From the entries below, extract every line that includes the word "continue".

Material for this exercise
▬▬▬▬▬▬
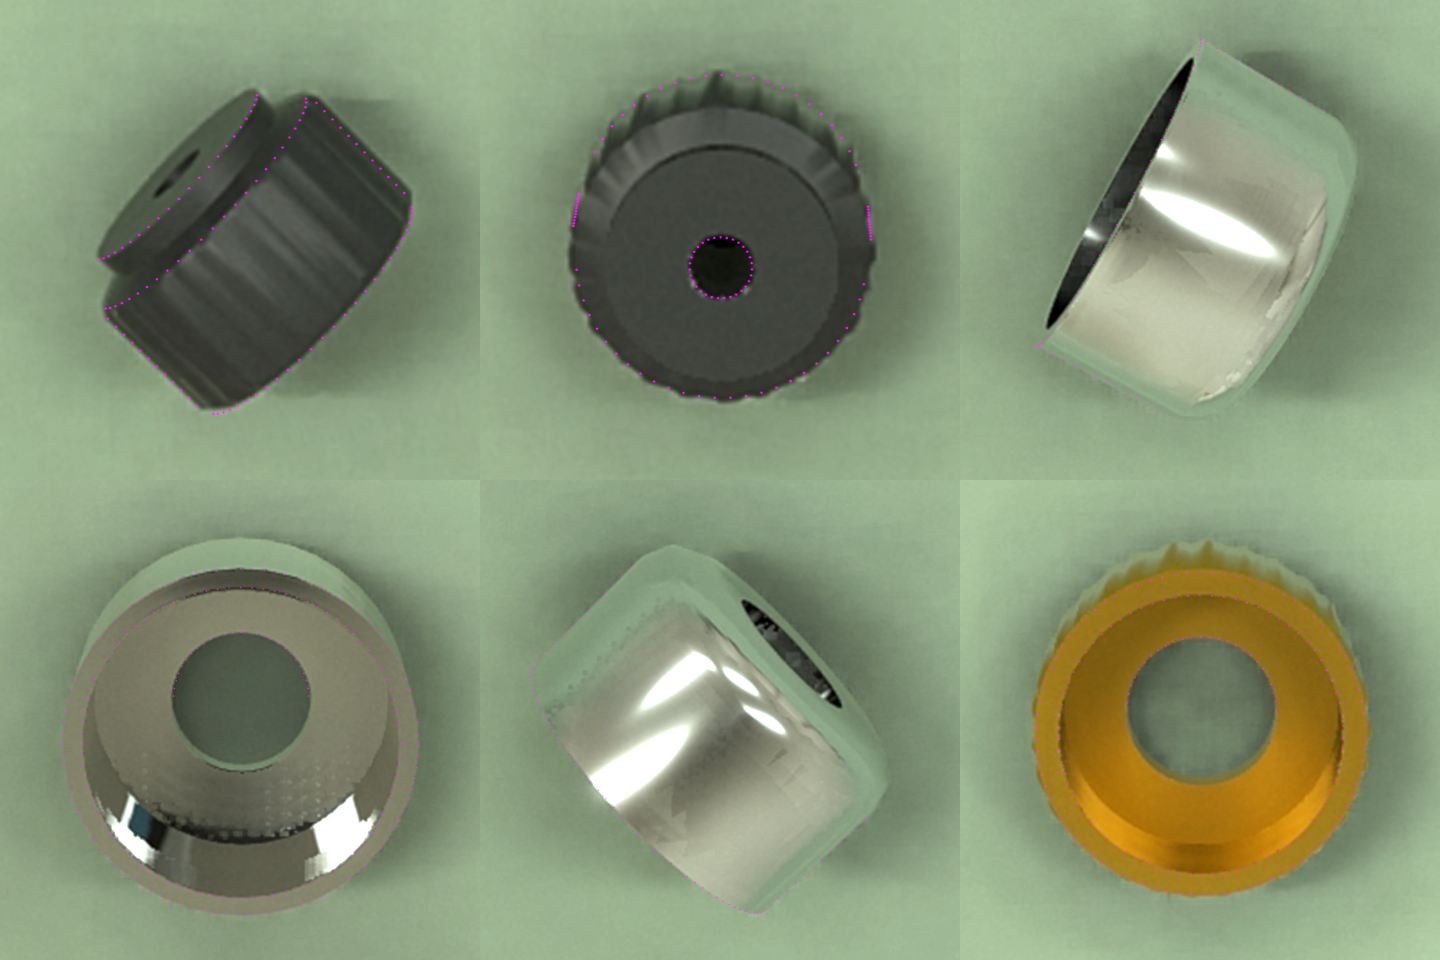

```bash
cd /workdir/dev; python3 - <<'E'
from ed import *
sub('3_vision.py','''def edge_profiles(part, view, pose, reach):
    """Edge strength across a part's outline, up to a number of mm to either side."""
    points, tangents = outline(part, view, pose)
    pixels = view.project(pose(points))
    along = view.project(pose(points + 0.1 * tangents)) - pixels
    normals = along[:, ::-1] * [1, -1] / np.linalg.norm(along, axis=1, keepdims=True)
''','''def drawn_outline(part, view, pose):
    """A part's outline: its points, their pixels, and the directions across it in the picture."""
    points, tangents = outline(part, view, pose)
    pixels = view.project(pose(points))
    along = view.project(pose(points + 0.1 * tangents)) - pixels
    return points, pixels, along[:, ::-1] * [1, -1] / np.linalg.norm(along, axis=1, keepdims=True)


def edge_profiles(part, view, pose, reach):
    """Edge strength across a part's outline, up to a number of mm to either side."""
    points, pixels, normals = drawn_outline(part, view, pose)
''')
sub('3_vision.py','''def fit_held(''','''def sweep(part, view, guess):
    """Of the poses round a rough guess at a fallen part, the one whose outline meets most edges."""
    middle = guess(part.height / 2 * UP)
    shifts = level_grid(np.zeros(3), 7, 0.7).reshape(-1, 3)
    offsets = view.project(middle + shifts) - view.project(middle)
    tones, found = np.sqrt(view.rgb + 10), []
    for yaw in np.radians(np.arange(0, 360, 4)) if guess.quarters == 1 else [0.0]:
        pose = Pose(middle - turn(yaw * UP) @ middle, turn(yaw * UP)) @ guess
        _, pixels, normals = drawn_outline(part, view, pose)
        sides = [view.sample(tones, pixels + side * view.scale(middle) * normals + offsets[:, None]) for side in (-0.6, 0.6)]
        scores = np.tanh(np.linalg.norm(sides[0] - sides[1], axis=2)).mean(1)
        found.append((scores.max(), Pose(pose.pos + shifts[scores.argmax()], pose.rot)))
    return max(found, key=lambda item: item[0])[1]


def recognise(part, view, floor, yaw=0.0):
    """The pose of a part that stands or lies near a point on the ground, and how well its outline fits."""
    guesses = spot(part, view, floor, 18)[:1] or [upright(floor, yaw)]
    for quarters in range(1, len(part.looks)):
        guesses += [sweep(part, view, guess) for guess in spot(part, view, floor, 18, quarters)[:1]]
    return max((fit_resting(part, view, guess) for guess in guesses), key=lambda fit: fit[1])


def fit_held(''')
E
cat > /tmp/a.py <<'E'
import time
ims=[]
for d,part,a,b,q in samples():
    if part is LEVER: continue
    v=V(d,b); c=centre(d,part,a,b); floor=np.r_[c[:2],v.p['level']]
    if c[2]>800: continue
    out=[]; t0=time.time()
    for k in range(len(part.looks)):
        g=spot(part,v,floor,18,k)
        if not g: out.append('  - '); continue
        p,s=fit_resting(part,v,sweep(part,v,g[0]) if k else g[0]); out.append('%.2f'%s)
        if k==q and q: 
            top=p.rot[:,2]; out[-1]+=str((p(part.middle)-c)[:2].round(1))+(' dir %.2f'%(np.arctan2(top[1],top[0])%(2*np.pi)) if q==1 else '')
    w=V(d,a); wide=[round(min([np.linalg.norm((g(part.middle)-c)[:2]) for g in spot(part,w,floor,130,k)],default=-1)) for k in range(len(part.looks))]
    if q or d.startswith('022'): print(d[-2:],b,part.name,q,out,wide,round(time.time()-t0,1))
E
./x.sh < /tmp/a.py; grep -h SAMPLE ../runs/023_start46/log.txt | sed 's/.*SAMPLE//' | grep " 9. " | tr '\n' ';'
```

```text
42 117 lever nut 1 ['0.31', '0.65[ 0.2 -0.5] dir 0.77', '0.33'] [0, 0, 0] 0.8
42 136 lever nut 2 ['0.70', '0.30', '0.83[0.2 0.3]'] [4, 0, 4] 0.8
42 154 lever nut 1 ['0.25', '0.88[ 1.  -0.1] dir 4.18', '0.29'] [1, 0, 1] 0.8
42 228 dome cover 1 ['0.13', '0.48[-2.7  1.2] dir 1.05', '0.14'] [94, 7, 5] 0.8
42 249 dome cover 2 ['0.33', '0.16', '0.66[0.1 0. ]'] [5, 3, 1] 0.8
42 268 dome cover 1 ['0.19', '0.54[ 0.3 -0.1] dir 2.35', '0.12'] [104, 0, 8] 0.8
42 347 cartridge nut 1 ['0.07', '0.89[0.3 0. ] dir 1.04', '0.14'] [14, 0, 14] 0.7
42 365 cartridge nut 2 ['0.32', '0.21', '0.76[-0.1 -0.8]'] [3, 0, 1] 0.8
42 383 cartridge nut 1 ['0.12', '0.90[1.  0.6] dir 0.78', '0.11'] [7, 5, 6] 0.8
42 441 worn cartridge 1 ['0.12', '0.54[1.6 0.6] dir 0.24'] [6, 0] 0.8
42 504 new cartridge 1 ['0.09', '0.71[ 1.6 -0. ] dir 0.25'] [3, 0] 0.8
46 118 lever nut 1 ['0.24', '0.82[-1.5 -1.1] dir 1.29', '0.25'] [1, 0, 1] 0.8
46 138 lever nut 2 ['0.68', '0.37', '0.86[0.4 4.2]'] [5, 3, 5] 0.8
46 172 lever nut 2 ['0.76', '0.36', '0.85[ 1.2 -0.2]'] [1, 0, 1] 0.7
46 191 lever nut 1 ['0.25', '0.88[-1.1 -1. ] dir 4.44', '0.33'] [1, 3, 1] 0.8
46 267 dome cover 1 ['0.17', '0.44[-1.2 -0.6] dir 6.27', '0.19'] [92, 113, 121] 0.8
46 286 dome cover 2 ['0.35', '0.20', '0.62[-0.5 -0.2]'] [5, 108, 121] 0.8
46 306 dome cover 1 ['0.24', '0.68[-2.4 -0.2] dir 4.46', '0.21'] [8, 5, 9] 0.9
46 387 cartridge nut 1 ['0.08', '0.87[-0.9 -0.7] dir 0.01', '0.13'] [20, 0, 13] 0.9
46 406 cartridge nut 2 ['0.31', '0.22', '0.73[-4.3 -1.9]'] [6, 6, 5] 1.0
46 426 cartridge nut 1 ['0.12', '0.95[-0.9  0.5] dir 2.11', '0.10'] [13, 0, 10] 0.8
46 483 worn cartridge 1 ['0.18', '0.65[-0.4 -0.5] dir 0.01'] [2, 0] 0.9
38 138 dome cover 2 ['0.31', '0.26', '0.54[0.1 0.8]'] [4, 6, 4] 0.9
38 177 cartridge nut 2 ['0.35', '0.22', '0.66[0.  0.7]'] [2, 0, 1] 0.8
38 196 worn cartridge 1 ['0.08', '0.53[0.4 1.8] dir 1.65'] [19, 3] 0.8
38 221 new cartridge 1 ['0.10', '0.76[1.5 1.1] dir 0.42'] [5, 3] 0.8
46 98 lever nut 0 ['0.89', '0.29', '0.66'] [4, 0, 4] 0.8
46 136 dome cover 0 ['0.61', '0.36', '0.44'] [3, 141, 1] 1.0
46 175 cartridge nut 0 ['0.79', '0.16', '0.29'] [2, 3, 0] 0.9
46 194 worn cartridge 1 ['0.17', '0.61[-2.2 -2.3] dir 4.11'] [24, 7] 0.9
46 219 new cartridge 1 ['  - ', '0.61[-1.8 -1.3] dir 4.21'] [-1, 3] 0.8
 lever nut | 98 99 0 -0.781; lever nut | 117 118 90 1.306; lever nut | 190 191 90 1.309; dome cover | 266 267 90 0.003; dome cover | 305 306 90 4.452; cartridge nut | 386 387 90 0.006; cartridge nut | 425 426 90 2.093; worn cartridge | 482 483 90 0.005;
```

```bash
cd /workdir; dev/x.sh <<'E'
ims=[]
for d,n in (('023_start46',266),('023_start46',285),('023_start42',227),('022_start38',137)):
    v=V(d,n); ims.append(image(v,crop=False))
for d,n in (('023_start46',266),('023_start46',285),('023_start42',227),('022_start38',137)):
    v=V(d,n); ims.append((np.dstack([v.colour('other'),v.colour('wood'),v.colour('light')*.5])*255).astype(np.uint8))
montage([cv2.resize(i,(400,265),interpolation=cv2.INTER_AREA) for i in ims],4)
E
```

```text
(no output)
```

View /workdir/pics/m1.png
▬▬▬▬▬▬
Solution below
    if part is LEVER: continue
    if c[2]>800: continue
        if not g: out.append('  - '); continue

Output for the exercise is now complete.